Милешкиным пришлось тянуть груз километра два, до первых релок. Косули виделись смутными тенями, шелестели старой листвой кустов орешника и дубняка. Ночью дикие звери близко подпускают людей к себе: то ли ночь роднит зверей и людей, то ли потемки отнимают страх у животных. Косули особенно доверялись. Людмила отнесла сою от дороги в релку, выгребла с ребятами обширную яму и высыпала сою. Вернулись Милешкины к салазкам и стали молча ждать, когда подойдут к корму истощенные животные.
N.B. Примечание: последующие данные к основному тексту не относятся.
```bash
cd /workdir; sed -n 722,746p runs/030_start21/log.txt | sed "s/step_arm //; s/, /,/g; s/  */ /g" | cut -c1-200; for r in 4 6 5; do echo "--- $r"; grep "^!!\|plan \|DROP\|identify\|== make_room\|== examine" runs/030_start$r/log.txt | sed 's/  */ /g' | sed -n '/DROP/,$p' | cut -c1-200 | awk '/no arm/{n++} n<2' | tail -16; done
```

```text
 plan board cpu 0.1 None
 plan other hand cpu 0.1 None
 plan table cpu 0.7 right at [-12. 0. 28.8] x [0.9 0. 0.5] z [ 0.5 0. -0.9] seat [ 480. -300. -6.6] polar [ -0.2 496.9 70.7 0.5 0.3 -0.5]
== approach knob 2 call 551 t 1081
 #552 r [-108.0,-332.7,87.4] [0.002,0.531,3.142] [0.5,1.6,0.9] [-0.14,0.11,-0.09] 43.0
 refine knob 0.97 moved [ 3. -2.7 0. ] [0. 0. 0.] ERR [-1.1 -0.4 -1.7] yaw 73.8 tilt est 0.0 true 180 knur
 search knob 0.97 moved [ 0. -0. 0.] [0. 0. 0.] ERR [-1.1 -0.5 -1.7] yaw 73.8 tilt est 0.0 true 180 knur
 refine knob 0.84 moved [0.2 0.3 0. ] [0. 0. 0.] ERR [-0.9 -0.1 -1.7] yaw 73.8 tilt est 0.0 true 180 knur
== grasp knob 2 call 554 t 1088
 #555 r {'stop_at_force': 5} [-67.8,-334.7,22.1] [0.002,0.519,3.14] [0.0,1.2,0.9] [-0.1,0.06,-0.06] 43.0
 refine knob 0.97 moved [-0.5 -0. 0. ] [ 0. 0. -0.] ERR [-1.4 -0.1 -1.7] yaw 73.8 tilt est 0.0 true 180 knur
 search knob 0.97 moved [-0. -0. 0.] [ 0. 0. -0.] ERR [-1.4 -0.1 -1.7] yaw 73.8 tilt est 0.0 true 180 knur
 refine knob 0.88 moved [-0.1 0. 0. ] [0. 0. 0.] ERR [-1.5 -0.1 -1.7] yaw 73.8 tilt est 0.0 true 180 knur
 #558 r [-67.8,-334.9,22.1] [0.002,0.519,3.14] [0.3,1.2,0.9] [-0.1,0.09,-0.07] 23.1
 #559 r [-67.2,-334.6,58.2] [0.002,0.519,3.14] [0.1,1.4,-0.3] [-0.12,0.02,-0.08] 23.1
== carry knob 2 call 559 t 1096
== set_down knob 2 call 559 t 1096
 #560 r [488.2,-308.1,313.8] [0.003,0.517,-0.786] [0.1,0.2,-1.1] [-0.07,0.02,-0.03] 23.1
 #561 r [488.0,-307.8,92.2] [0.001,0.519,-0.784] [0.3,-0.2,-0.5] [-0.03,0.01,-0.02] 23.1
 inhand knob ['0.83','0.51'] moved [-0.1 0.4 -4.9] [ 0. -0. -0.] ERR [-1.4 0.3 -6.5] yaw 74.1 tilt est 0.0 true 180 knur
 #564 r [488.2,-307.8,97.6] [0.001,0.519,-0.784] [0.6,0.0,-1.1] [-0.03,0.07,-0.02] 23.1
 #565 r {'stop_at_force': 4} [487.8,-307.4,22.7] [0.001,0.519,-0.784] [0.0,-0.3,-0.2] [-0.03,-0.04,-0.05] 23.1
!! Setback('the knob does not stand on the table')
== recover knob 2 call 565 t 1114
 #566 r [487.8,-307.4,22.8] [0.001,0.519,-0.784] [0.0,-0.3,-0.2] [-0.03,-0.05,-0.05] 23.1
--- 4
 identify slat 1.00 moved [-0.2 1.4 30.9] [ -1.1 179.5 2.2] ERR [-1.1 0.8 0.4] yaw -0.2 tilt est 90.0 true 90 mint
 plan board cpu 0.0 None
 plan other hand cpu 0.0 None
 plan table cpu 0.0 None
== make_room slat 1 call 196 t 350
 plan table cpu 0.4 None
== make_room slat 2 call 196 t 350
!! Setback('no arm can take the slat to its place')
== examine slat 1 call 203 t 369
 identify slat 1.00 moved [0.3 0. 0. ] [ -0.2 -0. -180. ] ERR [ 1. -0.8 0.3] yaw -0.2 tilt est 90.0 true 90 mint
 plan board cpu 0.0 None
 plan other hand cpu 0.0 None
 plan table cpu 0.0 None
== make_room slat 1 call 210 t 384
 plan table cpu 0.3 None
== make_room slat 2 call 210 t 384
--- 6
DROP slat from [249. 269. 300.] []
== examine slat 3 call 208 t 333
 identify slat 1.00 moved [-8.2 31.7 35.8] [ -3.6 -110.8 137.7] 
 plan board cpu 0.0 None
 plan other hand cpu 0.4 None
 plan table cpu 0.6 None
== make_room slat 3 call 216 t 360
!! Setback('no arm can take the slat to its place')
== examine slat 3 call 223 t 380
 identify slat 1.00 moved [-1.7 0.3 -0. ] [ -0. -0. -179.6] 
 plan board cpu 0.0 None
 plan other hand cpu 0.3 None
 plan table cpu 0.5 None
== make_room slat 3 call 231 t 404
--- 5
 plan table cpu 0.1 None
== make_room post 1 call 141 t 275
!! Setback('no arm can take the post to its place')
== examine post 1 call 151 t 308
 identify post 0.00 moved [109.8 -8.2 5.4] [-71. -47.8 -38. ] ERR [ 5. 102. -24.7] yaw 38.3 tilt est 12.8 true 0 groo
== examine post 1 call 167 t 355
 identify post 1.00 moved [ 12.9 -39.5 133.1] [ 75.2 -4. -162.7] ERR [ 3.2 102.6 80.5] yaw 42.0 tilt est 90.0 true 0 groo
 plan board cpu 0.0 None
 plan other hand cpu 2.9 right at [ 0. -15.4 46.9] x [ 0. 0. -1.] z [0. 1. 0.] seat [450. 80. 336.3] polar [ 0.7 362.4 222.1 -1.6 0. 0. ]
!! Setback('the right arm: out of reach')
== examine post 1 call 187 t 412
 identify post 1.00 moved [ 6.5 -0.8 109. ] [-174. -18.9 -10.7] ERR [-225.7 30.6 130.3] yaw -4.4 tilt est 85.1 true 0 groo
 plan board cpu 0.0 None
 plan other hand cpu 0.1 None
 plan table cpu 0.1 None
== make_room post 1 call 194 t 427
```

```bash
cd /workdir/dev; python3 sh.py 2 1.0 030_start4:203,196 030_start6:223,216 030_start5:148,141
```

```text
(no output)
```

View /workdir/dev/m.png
Людмила мысленно представила себе сотни релок на необъятной снежной мари, в релках стада косуль, а корма-то всего ничего и спасителей — она с малыми детьми. Неизвестно, когда еще колхозники отвезут в тайгу сено и придут на помощь охотоведы. Людмила готова была кричать во все стороны ночи: «Спасите!.. Помогите!..»
Она почувствовала в ногах неодолимую тяжесть, и так муторно было у нее на сердце, впору хоть плачь. Только в отчаянно-тоскливые минуты она никогда не плакала, отводила душу, браня своего Милешкина. Будь он в селе, может, и снег пропастной не выпал бы и косули остались живыми… А вот умчался Милешкин на какой-то писаный-расписаный в газетах БАМ, и вокруг его деревни все идет прахом.
— Сиди этот проходимец дома, разве бы я взяла на себя склад? — Как будто склад приняла Людмила от великой нужды. — Бьешься одна, что рыба об лед: ни дров тебе привезти, ни совет дельный дать некому. А он, птица-сокол, носится где-то без забот и горя — не запнется за пень, не зацепится за куст. Ну погоди! Заявишься домой, Милешкин, будет тебе от ворот поворот. Хватит, натерпелась…
— И при папе выпал бы толстый снег, — возразила рассерженной матери Люсямна.
— Не выгораживай отца! — шикнула на дочь Людмила. — Нет в доме мужчины — нет и семьи. Ну, да этого тебе не понять…
— А я, по-твоему, кто? — обиделся Василек. — Девчонка, что ли?..
— И как он мне такой шалопутный попался, ума не приложу! — негодовала Людмила. — На гармошке залихватски играл, трактор заставлял передо мной танцевать. А теперь вот явится в деревню, погостит — и был таков…
Вдоволь посердившись на Милешкина, Людмила словно разогнала свою усталость, усадила на салазки Люсямну и, держа фонарь, быстро пошла в деревню. Василек едва поспевал за ней.
Девочка думала об отце. Ей тоже нелегко: просыпается среди ночи — отца нету, и так тяжело ей бывает, даже под одеялом потихоньку плачет. Люсямна каждый день ждет отца домой — нарядного и веселого, с богатыми подарками. Она гордится отцом за то, что появляется он в Павловке какой-то неожиданный, геройский и опять куда-то уезжает… Раньше он, говорил, искал по сопкам уголь и нефть, а теперь все его заботы о БАМе. Он будто бы отмечает самый верный и короткий путь для магистрали. Куда Милешкин понаставит колышков, туда и поведут строители дорогу. Если возьмет да не захочет выбирать путь, тогда дорога застопорится там, где Милешкин сядет с папироской в зубах. Отчего ж не гордиться Люсямне таким знатным отцом?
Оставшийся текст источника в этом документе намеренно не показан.